Prevent whining and crying
- Announce everything beforehand! Children often get cranky when something happens that they didn’t expect. You suddenly ask your child to get dressed. But your child didn’t even know that it was going to grandma. Or you explain to your child that it is going to bed now because it is so late, but otherwise your child can still read a book with you. Children don’t respond well to surprises and are quick to get cranky and cry. It is therefore always good to announce the next steps to your child: “First we eat now, then we read a book, then we brush our teeth and go to bed”. Or you explain directly why something is different today than usual and ideally repeat it several times. Your child will then know for sure what is happening and can adapt to it.
- Avoid triggers: Don’t take your child to the grocery store when they’re hungry. Watch your child. When does it start whining? Find the triggers and try to avoid them.
What to do when children are whining?
- Don’t lose your temper: your child wants to tell you something. His tone of voice grates on your nerves, but try to stay calm anyway. Breathing deeply helps and calms you down.

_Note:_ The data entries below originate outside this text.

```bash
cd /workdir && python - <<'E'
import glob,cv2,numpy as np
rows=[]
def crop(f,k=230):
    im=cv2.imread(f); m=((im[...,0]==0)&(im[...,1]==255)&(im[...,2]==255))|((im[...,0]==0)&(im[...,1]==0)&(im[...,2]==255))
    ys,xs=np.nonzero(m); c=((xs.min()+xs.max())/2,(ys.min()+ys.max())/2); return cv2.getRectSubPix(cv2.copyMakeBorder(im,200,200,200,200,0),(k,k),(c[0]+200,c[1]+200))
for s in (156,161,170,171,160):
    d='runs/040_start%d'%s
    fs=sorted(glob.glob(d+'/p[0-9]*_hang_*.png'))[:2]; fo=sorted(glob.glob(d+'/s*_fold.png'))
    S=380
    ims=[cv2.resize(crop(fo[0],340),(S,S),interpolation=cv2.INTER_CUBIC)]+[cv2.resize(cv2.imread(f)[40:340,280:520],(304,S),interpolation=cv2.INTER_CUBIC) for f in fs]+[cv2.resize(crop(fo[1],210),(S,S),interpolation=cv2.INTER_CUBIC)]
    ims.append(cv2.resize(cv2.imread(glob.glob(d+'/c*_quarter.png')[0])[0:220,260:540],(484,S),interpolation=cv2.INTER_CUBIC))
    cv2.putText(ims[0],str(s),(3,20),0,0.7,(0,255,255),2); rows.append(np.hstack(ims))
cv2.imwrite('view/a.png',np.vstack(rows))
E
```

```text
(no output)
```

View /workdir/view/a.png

- Allow your child to express their bad feelings: Your child should be able to tell you when they are not feeling well. Show understanding for their frustration or boredom.
- Find the reasons your child is whining: Talk to your child. Maybe it’s still thirsty? Or it is overtired and wants you to put it to bed. Trying to figure out what your child wants, maybe his pacifier?
- Help your child explain themselves: If your child is fussy but isn’t expressing themselves well enough to explain their behavior, help them put their feelings into words, such as by saying, “I see that you are angry Is it because you can’t eat chocolate now?” Show your child that they can talk about their feelings.
- Avoid bribery: Be careful with rewards for your child to stop them whining. It’s just a second-rate substitute for what your child really wants. Its effects usually don’t last long.
- Don’t threaten or punish your child: A threat usually only makes things worse. Your child feels misunderstood and may get scared. It learns that it cannot trust you.
- Distract your child: Even if it is only a substitute satisfaction and will only work for a short time, it gives you a little breathing space. If your child is bored or wants you close, they will appreciate the distraction and stop whining. A common ritual has proven to be very practical in this context. The book “Die Motzkuh”, for example, is highly recommended. It explains a distraction ritual that is great to use and will almost always make a child laugh and distract them from what they really want. This also means that you try to ignore the whining.
- Explain to your child exactly what you mean: Your child does not yet understand how annoying his whiny voice is for those around him. Show your child in a playful way, for example with a doll, what a whiny voice sounds like.
- Practice speaking in normal tones. . Your child has learned to change his pitch. But that doesn’t mean it understands what it’s doing. Teach your child how to speak “normally”. Practice this with your child. Tell him exactly what you mean.
- Be consistent: whining is a great way to get your way. But if it is not a wish that you can or want to fulfill, you have to be consistent. This is the only way your child will learn that it cannot get its way with whining.